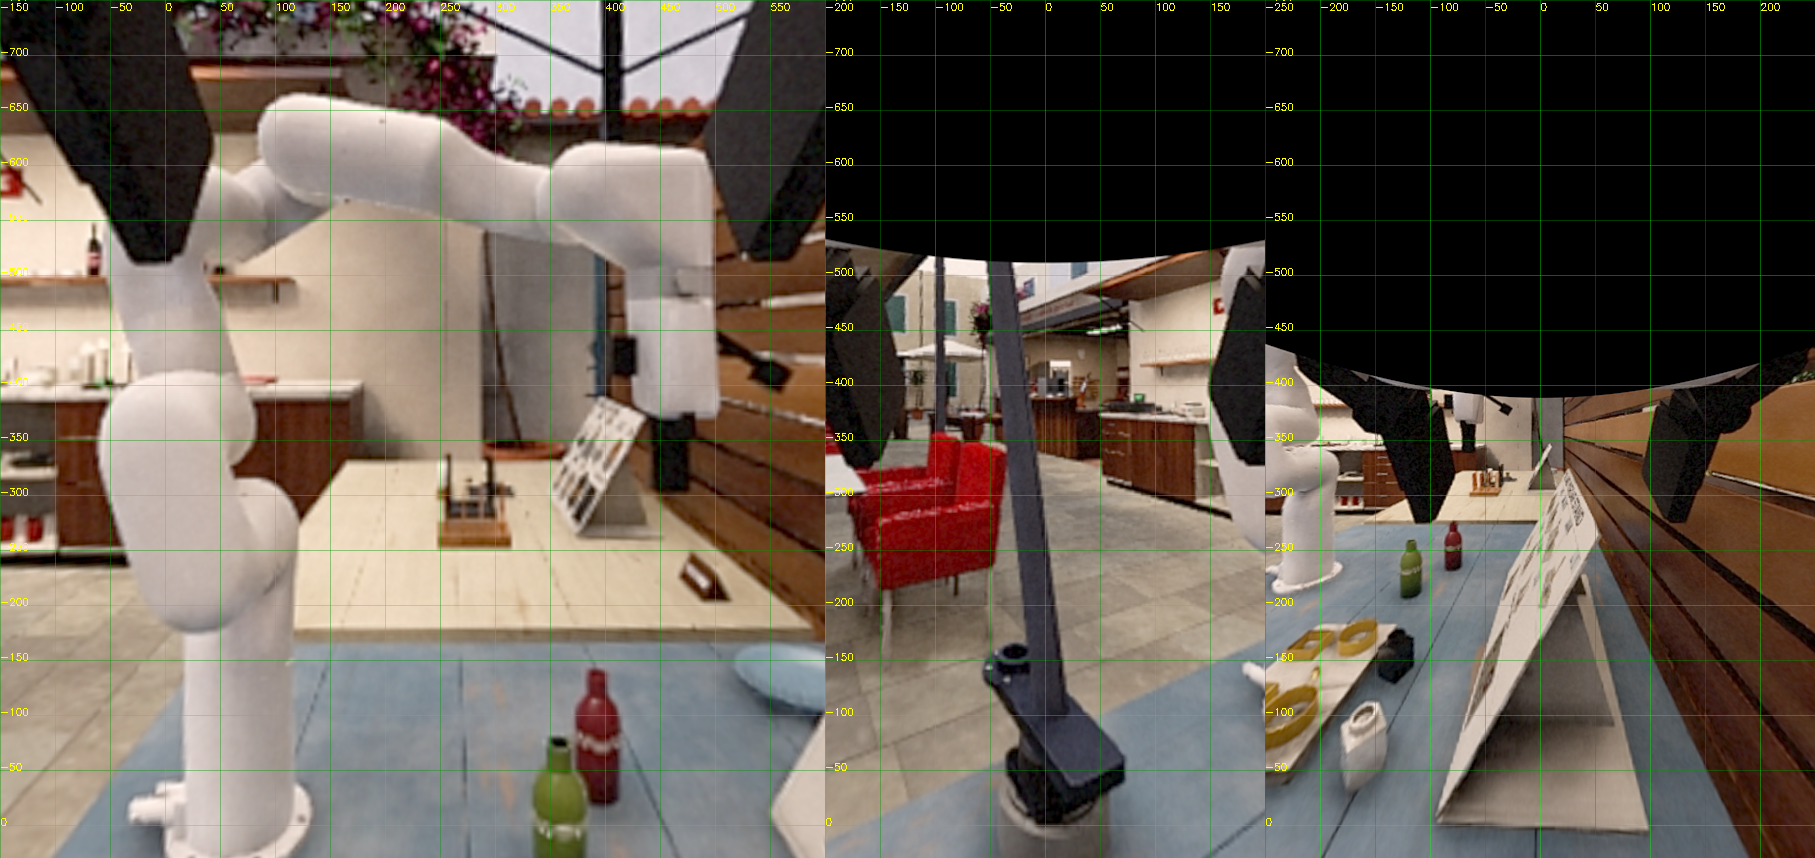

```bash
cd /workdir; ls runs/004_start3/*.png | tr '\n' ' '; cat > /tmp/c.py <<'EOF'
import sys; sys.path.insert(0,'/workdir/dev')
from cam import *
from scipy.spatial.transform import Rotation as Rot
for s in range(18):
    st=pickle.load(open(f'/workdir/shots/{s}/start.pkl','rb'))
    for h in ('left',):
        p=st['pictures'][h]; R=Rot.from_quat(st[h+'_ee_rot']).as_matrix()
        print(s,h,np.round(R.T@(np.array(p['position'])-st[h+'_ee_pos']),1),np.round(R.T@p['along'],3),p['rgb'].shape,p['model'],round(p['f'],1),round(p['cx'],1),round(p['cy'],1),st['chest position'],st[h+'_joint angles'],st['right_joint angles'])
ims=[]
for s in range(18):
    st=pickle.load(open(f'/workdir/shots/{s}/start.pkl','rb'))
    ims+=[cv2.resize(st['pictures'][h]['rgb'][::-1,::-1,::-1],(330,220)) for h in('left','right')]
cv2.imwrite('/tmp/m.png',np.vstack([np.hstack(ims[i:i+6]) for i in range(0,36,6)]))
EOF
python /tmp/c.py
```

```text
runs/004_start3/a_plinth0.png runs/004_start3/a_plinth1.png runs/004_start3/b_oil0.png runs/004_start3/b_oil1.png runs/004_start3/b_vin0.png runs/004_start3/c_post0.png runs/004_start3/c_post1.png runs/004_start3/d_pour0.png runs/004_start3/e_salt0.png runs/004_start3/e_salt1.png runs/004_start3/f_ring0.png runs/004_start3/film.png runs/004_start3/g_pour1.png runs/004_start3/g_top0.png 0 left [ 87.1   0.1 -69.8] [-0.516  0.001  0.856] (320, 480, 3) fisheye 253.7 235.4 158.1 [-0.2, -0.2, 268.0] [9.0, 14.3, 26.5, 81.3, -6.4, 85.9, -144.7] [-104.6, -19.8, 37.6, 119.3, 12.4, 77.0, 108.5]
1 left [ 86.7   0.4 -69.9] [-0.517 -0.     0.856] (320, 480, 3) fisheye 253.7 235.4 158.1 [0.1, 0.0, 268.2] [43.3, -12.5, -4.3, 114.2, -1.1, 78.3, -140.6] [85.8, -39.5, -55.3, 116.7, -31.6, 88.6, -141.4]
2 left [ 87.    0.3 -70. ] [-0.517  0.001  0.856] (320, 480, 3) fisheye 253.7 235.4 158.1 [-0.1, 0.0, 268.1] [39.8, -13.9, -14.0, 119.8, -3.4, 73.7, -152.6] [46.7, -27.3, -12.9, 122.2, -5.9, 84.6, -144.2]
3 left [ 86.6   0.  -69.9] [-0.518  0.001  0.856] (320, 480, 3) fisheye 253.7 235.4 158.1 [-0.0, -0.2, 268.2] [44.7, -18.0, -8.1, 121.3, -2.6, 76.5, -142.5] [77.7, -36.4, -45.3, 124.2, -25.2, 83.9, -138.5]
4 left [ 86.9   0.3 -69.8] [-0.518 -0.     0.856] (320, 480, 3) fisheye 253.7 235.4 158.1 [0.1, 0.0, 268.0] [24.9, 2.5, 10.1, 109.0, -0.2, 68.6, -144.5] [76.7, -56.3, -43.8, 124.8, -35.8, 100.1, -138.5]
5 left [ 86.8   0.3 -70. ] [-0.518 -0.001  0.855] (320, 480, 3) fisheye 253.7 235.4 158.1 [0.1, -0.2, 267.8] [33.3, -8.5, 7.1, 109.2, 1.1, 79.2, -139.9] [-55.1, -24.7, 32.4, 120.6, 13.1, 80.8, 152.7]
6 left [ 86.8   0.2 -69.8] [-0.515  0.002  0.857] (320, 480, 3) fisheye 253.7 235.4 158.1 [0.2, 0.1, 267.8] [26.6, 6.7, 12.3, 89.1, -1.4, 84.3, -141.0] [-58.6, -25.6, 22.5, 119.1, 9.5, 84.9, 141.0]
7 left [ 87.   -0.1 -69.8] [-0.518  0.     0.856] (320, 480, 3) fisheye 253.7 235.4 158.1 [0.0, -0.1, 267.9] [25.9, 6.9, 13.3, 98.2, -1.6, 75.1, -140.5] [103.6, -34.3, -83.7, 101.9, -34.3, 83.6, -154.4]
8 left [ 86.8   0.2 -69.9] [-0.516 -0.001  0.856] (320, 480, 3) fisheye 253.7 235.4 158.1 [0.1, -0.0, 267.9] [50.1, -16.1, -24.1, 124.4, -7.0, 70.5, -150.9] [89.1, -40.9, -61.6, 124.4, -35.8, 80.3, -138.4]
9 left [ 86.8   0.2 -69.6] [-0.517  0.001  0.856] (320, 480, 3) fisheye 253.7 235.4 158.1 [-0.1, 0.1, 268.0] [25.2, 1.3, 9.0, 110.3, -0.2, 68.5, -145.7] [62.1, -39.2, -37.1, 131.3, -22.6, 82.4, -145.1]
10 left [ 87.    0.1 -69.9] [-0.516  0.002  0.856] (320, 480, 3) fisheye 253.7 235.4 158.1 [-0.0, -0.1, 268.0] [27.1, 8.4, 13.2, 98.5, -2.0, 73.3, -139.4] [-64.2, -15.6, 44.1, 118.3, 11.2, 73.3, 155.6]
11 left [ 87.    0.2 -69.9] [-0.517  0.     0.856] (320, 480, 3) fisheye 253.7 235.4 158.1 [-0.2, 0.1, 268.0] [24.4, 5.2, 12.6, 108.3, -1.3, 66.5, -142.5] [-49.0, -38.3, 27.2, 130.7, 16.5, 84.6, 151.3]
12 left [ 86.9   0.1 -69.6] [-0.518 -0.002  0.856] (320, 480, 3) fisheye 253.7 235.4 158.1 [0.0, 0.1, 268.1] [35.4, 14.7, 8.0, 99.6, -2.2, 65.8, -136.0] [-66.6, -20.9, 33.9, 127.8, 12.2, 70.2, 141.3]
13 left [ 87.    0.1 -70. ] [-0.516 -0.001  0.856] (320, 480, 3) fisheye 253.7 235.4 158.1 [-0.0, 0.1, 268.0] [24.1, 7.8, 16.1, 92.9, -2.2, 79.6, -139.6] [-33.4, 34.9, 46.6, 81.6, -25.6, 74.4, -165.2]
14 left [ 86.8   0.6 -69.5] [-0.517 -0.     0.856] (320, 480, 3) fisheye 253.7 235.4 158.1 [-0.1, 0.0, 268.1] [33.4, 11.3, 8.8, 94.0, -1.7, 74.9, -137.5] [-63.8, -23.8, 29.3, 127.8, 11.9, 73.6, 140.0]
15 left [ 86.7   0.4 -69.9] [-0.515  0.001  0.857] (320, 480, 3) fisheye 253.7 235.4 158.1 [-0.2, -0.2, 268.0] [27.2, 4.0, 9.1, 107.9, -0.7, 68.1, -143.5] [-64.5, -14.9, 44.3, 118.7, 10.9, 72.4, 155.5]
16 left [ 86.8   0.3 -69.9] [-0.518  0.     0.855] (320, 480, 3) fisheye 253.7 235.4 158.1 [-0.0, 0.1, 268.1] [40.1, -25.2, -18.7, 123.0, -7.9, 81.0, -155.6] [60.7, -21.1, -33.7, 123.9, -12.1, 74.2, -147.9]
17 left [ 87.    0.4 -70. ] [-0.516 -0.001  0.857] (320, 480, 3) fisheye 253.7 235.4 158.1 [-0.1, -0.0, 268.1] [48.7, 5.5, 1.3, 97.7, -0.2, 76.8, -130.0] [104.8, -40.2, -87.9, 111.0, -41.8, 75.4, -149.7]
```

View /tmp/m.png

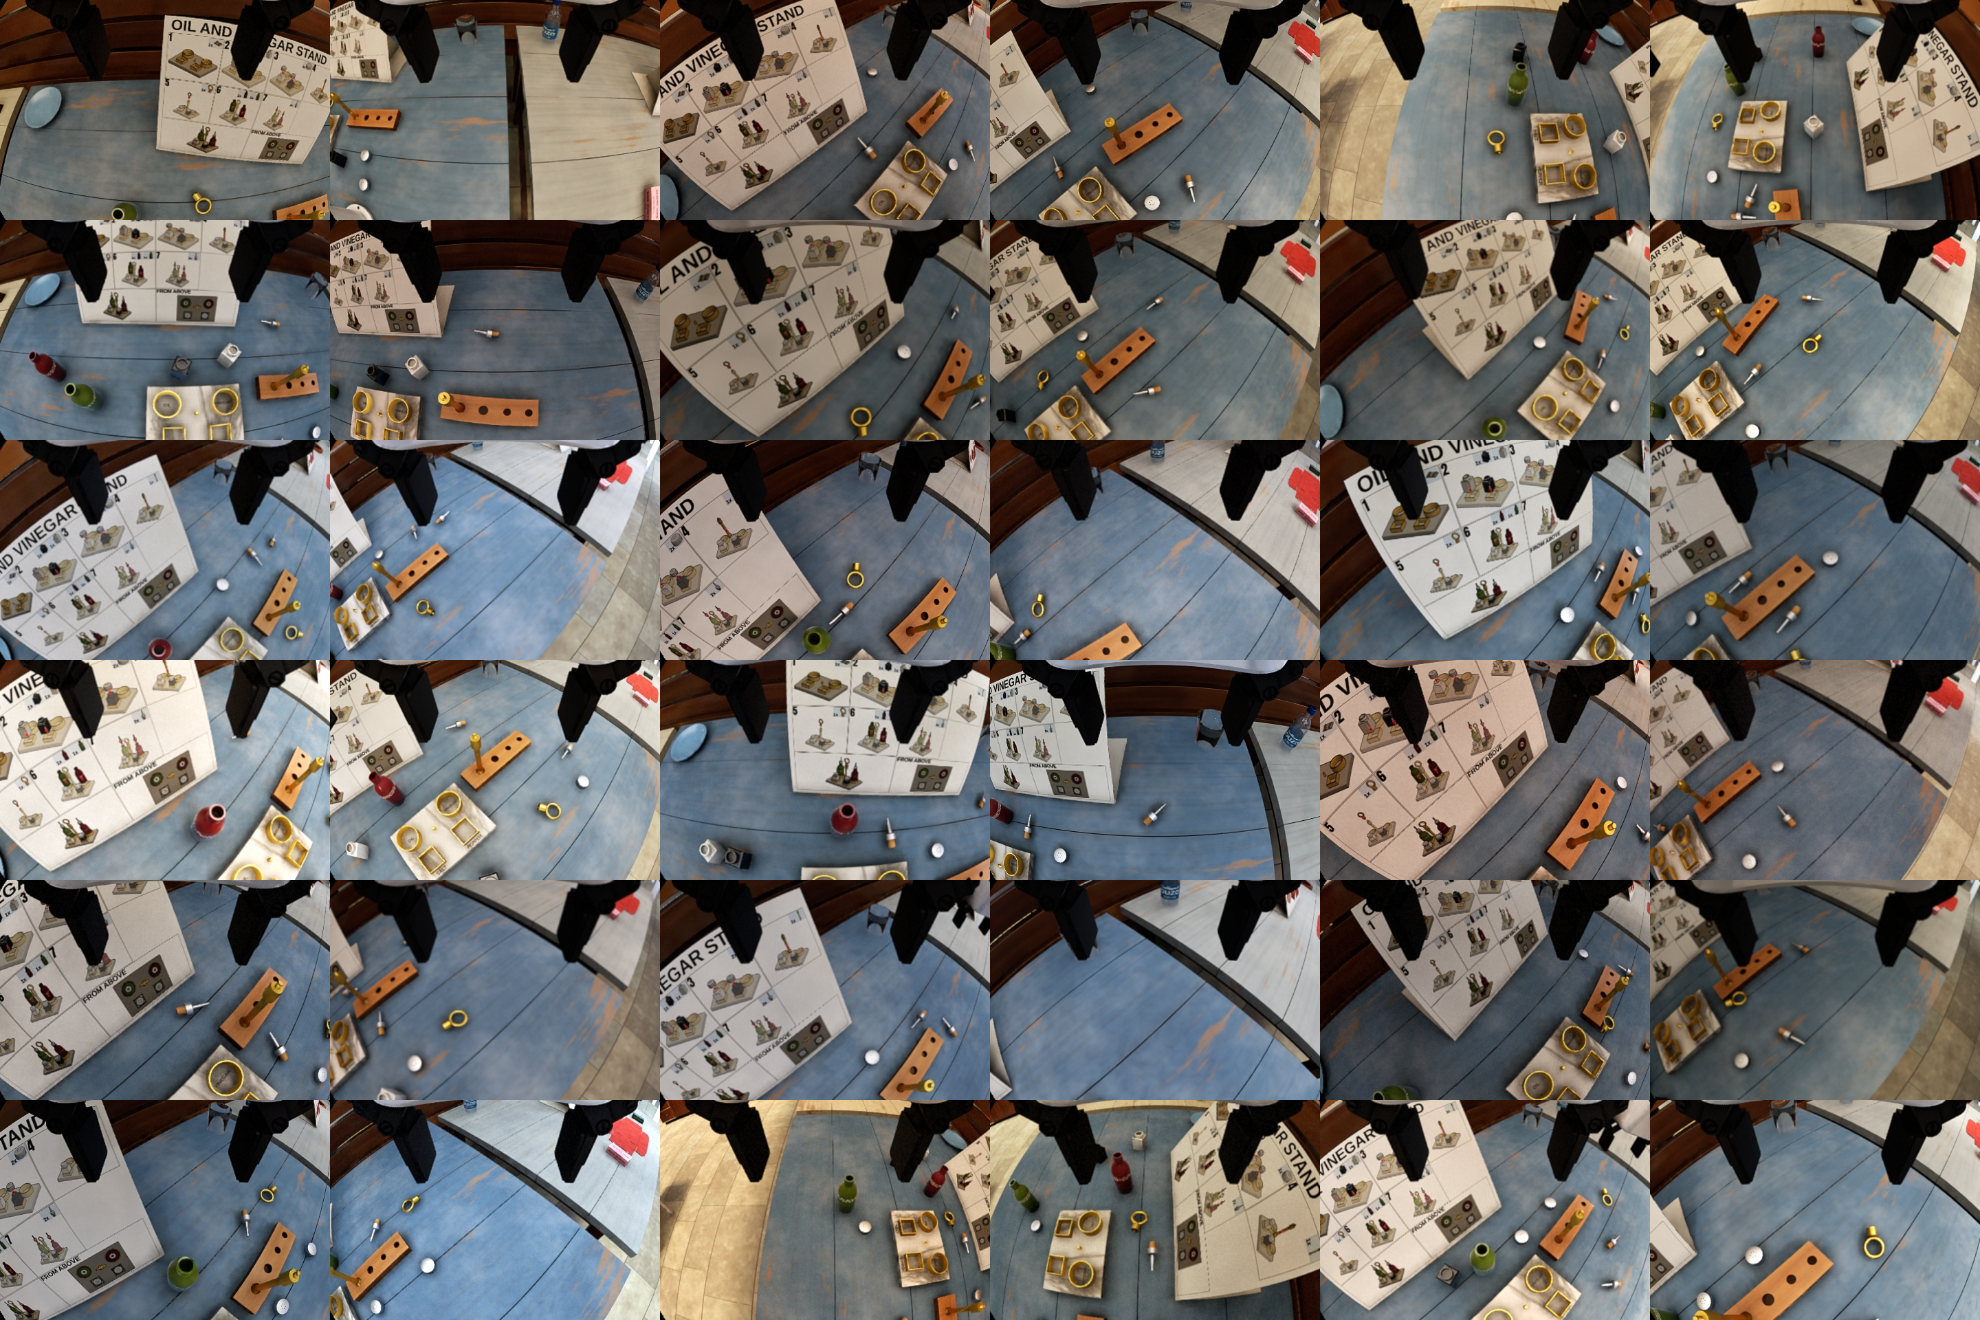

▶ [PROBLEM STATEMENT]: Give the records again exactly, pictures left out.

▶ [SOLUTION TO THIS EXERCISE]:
```bash
cd /workdir; ls runs/004_start3/*.png | tr '\n' ' '; cat > /tmp/c.py <<'EOF'
import sys; sys.path.insert(0,'/workdir/dev')
from cam import *
from scipy.spatial.transform import Rotation as Rot
for s in range(18):
    st=pickle.load(open(f'/workdir/shots/{s}/start.pkl','rb'))
    for h in ('left',):
        p=st['pictures'][h]; R=Rot.from_quat(st[h+'_ee_rot']).as_matrix()
        print(s,h,np.round(R.T@(np.array(p['position'])-st[h+'_ee_pos']),1),np.round(R.T@p['along'],3),p['rgb'].shape,p['model'],round(p['f'],1),round(p['cx'],1),round(p['cy'],1),st['chest position'],st[h+'_joint angles'],st['right_joint angles'])
ims=[]
for s in range(18):
    st=pickle.load(open(f'/workdir/shots/{s}/start.pkl','rb'))
    ims+=[cv2.resize(st['pictures'][h]['rgb'][::-1,::-1,::-1],(330,220)) for h in('left','right')]
cv2.imwrite('/tmp/m.png',np.vstack([np.hstack(ims[i:i+6]) for i in range(0,36,6)]))
EOF
python /tmp/c.py
```

```text
runs/004_start3/a_plinth0.png runs/004_start3/a_plinth1.png runs/004_start3/b_oil0.png runs/004_start3/b_oil1.png runs/004_start3/b_vin0.png runs/004_start3/c_post0.png runs/004_start3/c_post1.png runs/004_start3/d_pour0.png runs/004_start3/e_salt0.png runs/004_start3/e_salt1.png runs/004_start3/f_ring0.png runs/004_start3/film.png runs/004_start3/g_pour1.png runs/004_start3/g_top0.png 0 left [ 87.1   0.1 -69.8] [-0.516  0.001  0.856] (320, 480, 3) fisheye 253.7 235.4 158.1 [-0.2, -0.2, 268.0] [9.0, 14.3, 26.5, 81.3, -6.4, 85.9, -144.7] [-104.6, -19.8, 37.6, 119.3, 12.4, 77.0, 108.5]
1 left [ 86.7   0.4 -69.9] [-0.517 -0.     0.856] (320, 480, 3) fisheye 253.7 235.4 158.1 [0.1, 0.0, 268.2] [43.3, -12.5, -4.3, 114.2, -1.1, 78.3, -140.6] [85.8, -39.5, -55.3, 116.7, -31.6, 88.6, -141.4]
2 left [ 87.    0.3 -70. ] [-0.517  0.001  0.856] (320, 480, 3) fisheye 253.7 235.4 158.1 [-0.1, 0.0, 268.1] [39.8, -13.9, -14.0, 119.8, -3.4, 73.7, -152.6] [46.7, -27.3, -12.9, 122.2, -5.9, 84.6, -144.2]
3 left [ 86.6   0.  -69.9] [-0.518  0.001  0.856] (320, 480, 3) fisheye 253.7 235.4 158.1 [-0.0, -0.2, 268.2] [44.7, -18.0, -8.1, 121.3, -2.6, 76.5, -142.5] [77.7, -36.4, -45.3, 124.2, -25.2, 83.9, -138.5]
4 left [ 86.9   0.3 -69.8] [-0.518 -0.     0.856] (320, 480, 3) fisheye 253.7 235.4 158.1 [0.1, 0.0, 268.0] [24.9, 2.5, 10.1, 109.0, -0.2, 68.6, -144.5] [76.7, -56.3, -43.8, 124.8, -35.8, 100.1, -138.5]
5 left [ 86.8   0.3 -70. ] [-0.518 -0.001  0.855] (320, 480, 3) fisheye 253.7 235.4 158.1 [0.1, -0.2, 267.8] [33.3, -8.5, 7.1, 109.2, 1.1, 79.2, -139.9] [-55.1, -24.7, 32.4, 120.6, 13.1, 80.8, 152.7]
6 left [ 86.8   0.2 -69.8] [-0.515  0.002  0.857] (320, 480, 3) fisheye 253.7 235.4 158.1 [0.2, 0.1, 267.8] [26.6, 6.7, 12.3, 89.1, -1.4, 84.3, -141.0] [-58.6, -25.6, 22.5, 119.1, 9.5, 84.9, 141.0]
7 left [ 87.   -0.1 -69.8] [-0.518  0.     0.856] (320, 480, 3) fisheye 253.7 235.4 158.1 [0.0, -0.1, 267.9] [25.9, 6.9, 13.3, 98.2, -1.6, 75.1, -140.5] [103.6, -34.3, -83.7, 101.9, -34.3, 83.6, -154.4]
8 left [ 86.8   0.2 -69.9] [-0.516 -0.001  0.856] (320, 480, 3) fisheye 253.7 235.4 158.1 [0.1, -0.0, 267.9] [50.1, -16.1, -24.1, 124.4, -7.0, 70.5, -150.9] [89.1, -40.9, -61.6, 124.4, -35.8, 80.3, -138.4]
9 left [ 86.8   0.2 -69.6] [-0.517  0.001  0.856] (320, 480, 3) fisheye 253.7 235.4 158.1 [-0.1, 0.1, 268.0] [25.2, 1.3, 9.0, 110.3, -0.2, 68.5, -145.7] [62.1, -39.2, -37.1, 131.3, -22.6, 82.4, -145.1]
10 left [ 87.    0.1 -69.9] [-0.516  0.002  0.856] (320, 480, 3) fisheye 253.7 235.4 158.1 [-0.0, -0.1, 268.0] [27.1, 8.4, 13.2, 98.5, -2.0, 73.3, -139.4] [-64.2, -15.6, 44.1, 118.3, 11.2, 73.3, 155.6]
11 left [ 87.    0.2 -69.9] [-0.517  0.     0.856] (320, 480, 3) fisheye 253.7 235.4 158.1 [-0.2, 0.1, 268.0] [24.4, 5.2, 12.6, 108.3, -1.3, 66.5, -142.5] [-49.0, -38.3, 27.2, 130.7, 16.5, 84.6, 151.3]
12 left [ 86.9   0.1 -69.6] [-0.518 -0.002  0.856] (320, 480, 3) fisheye 253.7 235.4 158.1 [0.0, 0.1, 268.1] [35.4, 14.7, 8.0, 99.6, -2.2, 65.8, -136.0] [-66.6, -20.9, 33.9, 127.8, 12.2, 70.2, 141.3]
13 left [ 87.    0.1 -70. ] [-0.516 -0.001  0.856] (320, 480, 3) fisheye 253.7 235.4 158.1 [-0.0, 0.1, 268.0] [24.1, 7.8, 16.1, 92.9, -2.2, 79.6, -139.6] [-33.4, 34.9, 46.6, 81.6, -25.6, 74.4, -165.2]
14 left [ 86.8   0.6 -69.5] [-0.517 -0.     0.856] (320, 480, 3) fisheye 253.7 235.4 158.1 [-0.1, 0.0, 268.1] [33.4, 11.3, 8.8, 94.0, -1.7, 74.9, -137.5] [-63.8, -23.8, 29.3, 127.8, 11.9, 73.6, 140.0]
15 left [ 86.7   0.4 -69.9] [-0.515  0.001  0.857] (320, 480, 3) fisheye 253.7 235.4 158.1 [-0.2, -0.2, 268.0] [27.2, 4.0, 9.1, 107.9, -0.7, 68.1, -143.5] [-64.5, -14.9, 44.3, 118.7, 10.9, 72.4, 155.5]
16 left [ 86.8   0.3 -69.9] [-0.518  0.     0.855] (320, 480, 3) fisheye 253.7 235.4 158.1 [-0.0, 0.1, 268.1] [40.1, -25.2, -18.7, 123.0, -7.9, 81.0, -155.6] [60.7, -21.1, -33.7, 123.9, -12.1, 74.2, -147.9]
17 left [ 87.    0.4 -70. ] [-0.516 -0.001  0.857] (320, 480, 3) fisheye 253.7 235.4 158.1 [-0.1, -0.0, 268.1] [48.7, 5.5, 1.3, 97.7, -0.2, 76.8, -130.0] [104.8, -40.2, -87.9, 111.0, -41.8, 75.4, -149.7]
```

View /tmp/m.png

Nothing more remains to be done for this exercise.